Lotte Shopping's Q3 earnings this year fell short of market expectations. On a consolidated basis for Q3, total sales amounted to 5.375 trillion KRW, a 0.3% decrease compared to the same period last year, and operating profit was 29 billion KRW, down 73.9%. Yoonhee Choi, a researcher at Meritz Securities, said, "Excluding Culture Works, profit declines were observed across all business segments, significantly missing market expectations."

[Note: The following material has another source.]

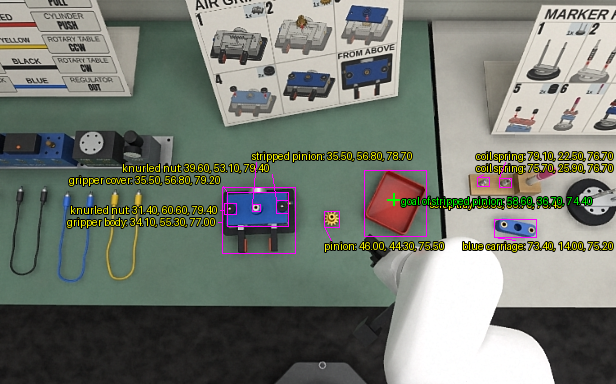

The department store segment saw total sales increase by 7.5% to 1.791 trillion KRW but recorded an operating loss of 21 billion KRW, turning to a deficit. Researcher Choi analyzed, "Structural growth in luxury and sports led existing store growth (7.0%), but one-off costs related to voluntary retirement prevented avoiding losses." Discount stores had total sales of 1.615 trillion KRW, down 8.6%, and supermarkets decreased by 18.6% to 397 billion KRW. The exclusion of disaster relief fund usage led to a decline in existing store sales, resulting in poor performance. Hi-Mart's total sales increased by 1.7% to 1.102 trillion KRW, but operating profit fell 9.0% to 50.9 billion KRW due to a decline in the sales proportion of high-margin white goods, worsening the product mix. Home shopping sales grew 4.7%, but profits decreased by 20% due to increased transmission fee burdens, which lowered margin rates. Culture Works recorded a 19.7% growth in total sales due to a recovery in attendance from major foreign currency releases, improving operating losses by 1.2 billion KRW.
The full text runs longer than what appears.